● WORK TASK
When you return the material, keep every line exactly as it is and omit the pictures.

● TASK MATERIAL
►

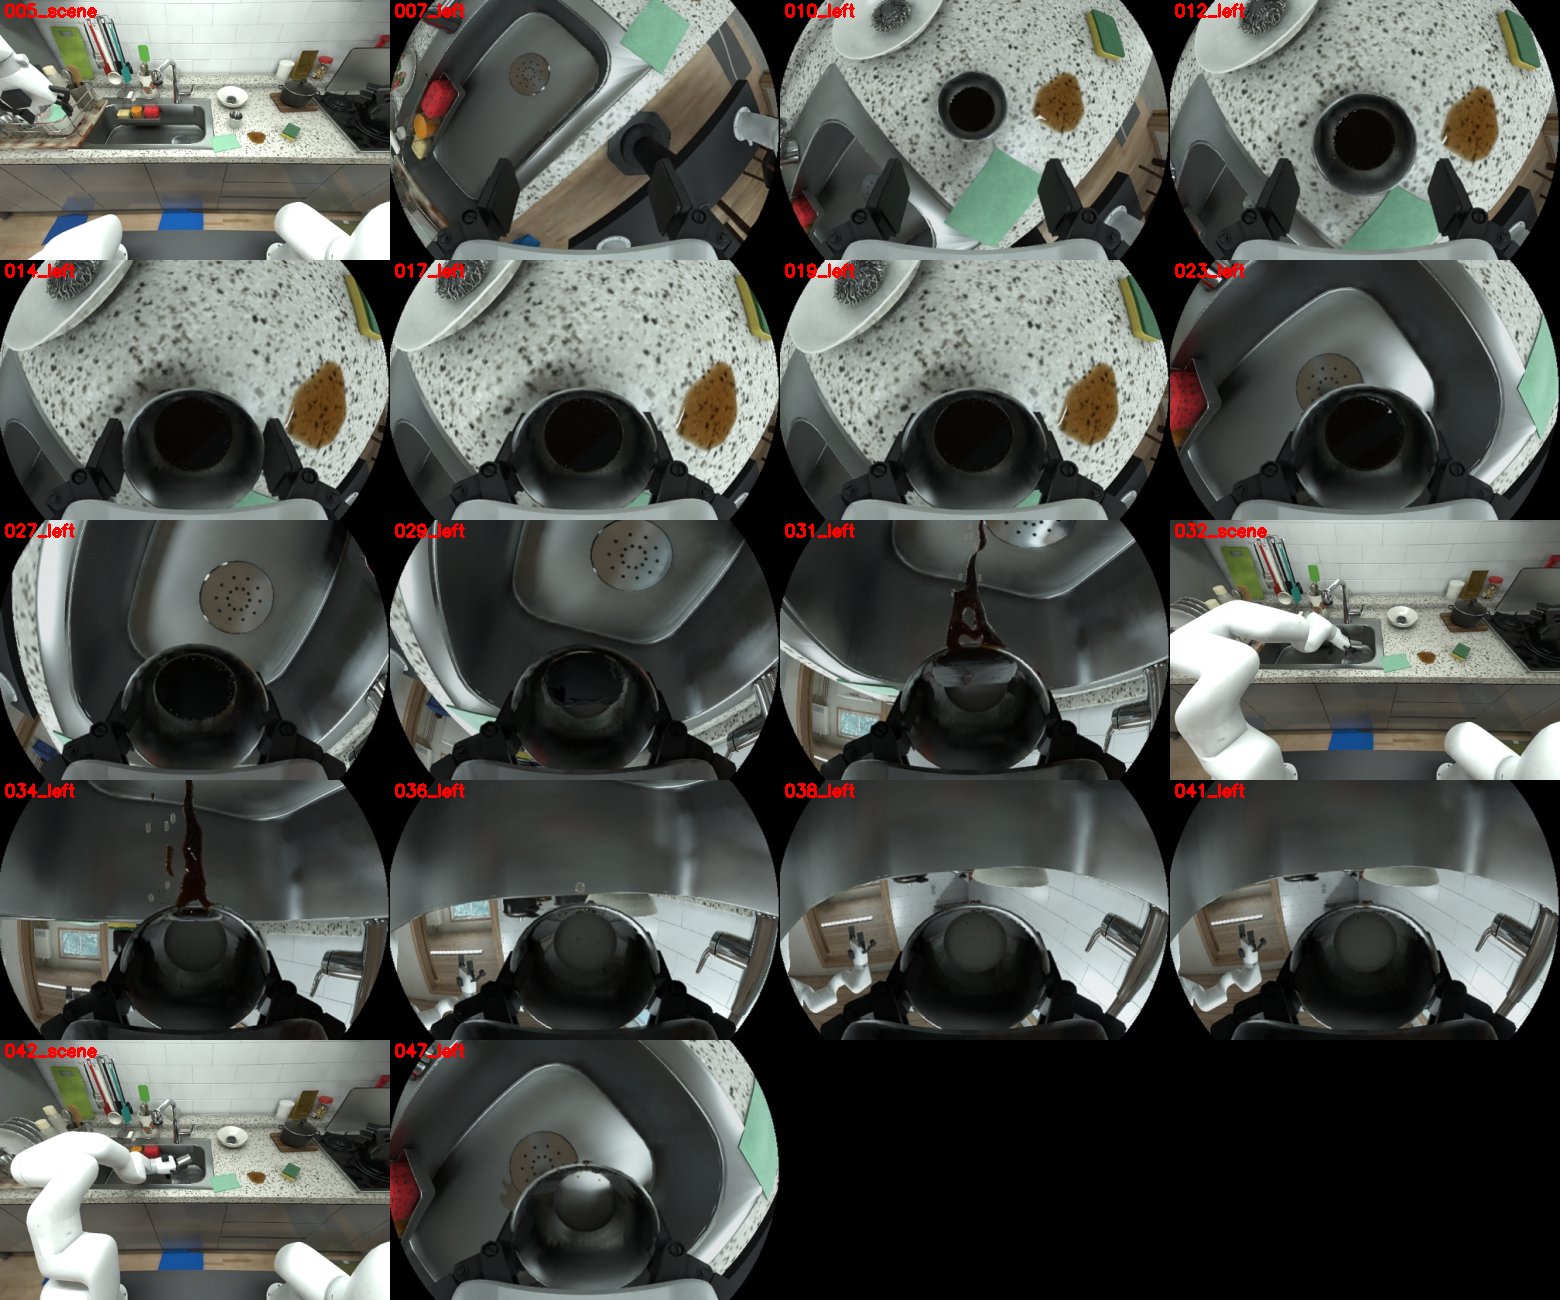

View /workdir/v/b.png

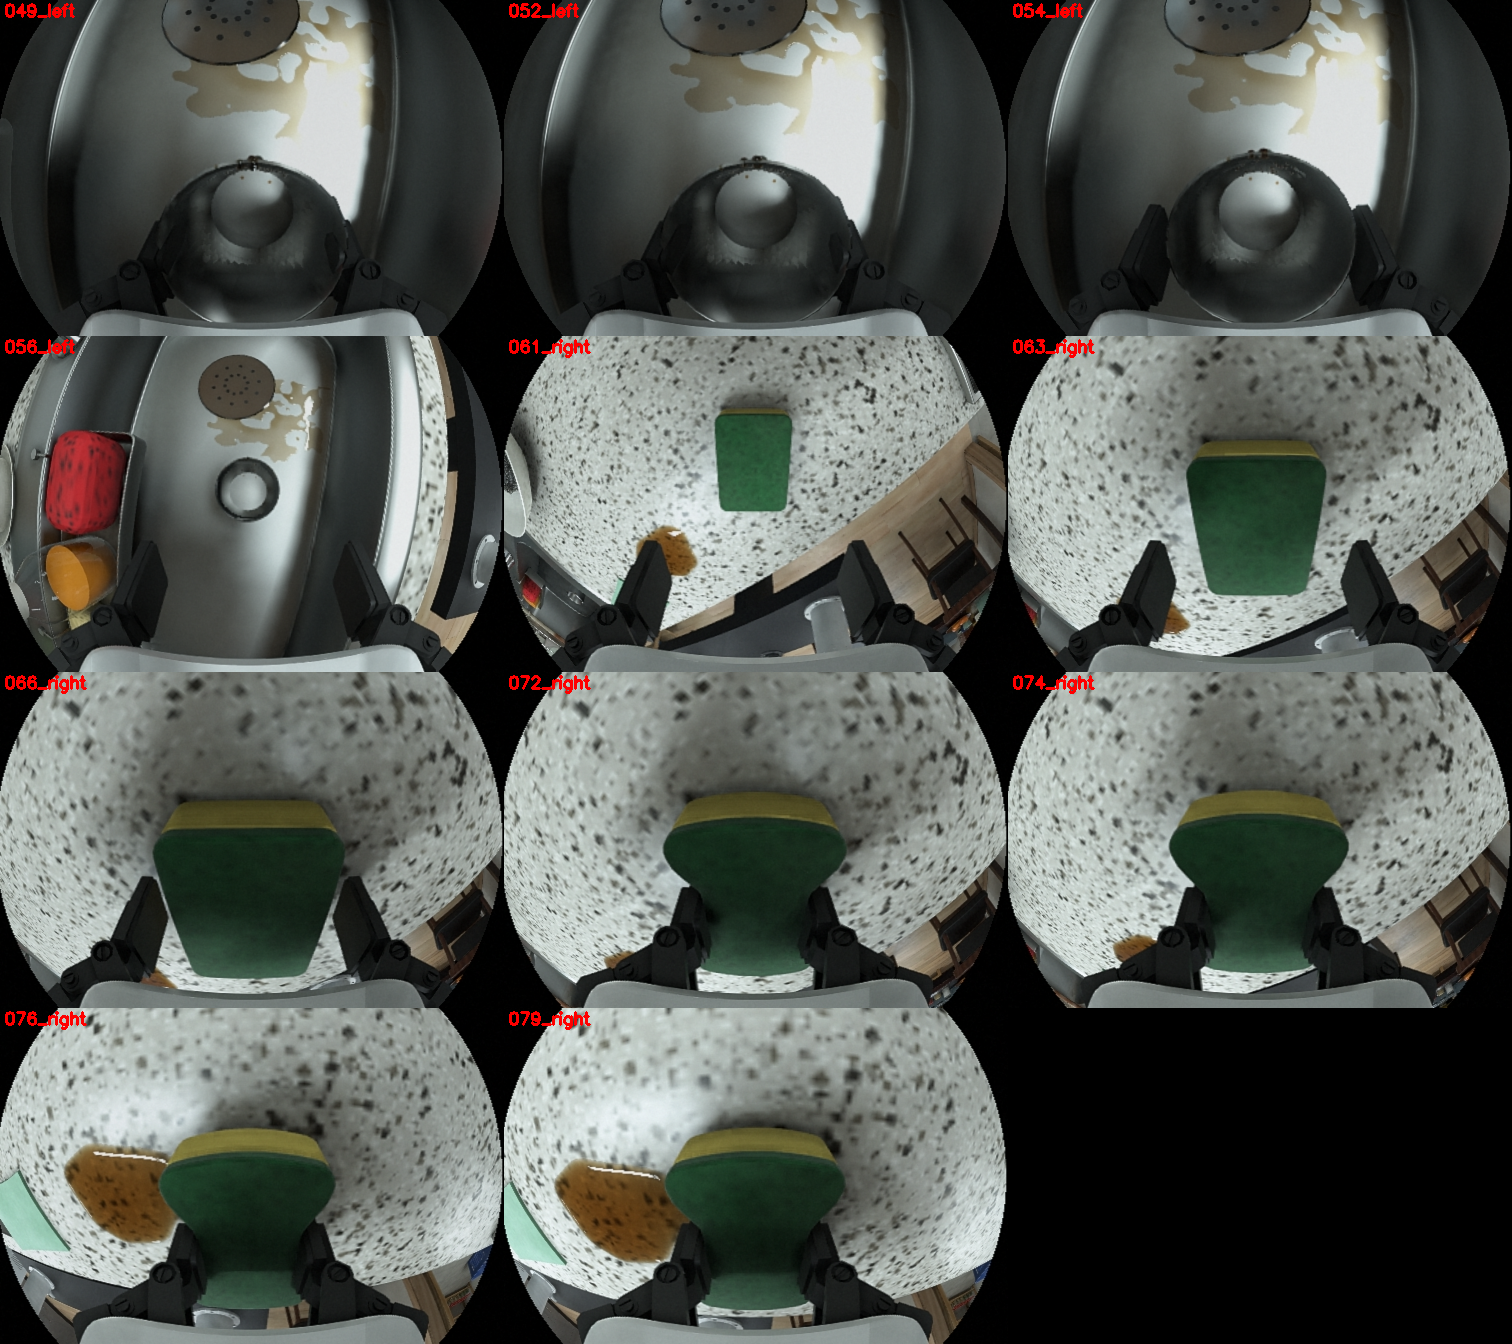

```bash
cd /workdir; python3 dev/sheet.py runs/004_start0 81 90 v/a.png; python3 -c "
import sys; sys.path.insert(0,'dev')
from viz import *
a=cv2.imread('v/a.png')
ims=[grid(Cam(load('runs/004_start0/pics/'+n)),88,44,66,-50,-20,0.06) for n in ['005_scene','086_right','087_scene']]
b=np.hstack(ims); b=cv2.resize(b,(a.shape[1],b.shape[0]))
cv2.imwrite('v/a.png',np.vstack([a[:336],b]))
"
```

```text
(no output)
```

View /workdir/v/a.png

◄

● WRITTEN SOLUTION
View /workdir/v/b.png


```bash
cd /workdir; python3 dev/sheet.py runs/004_start0 81 90 v/a.png; python3 -c "
import sys; sys.path.insert(0,'dev')
from viz import *
a=cv2.imread('v/a.png')
ims=[grid(Cam(load('runs/004_start0/pics/'+n)),88,44,66,-50,-20,0.06) for n in ['005_scene','086_right','087_scene']]
b=np.hstack(ims); b=cv2.resize(b,(a.shape[1],b.shape[0]))
cv2.imwrite('v/a.png',np.vstack([a[:336],b]))
"
```

```text
(no output)
```

View /workdir/v/a.png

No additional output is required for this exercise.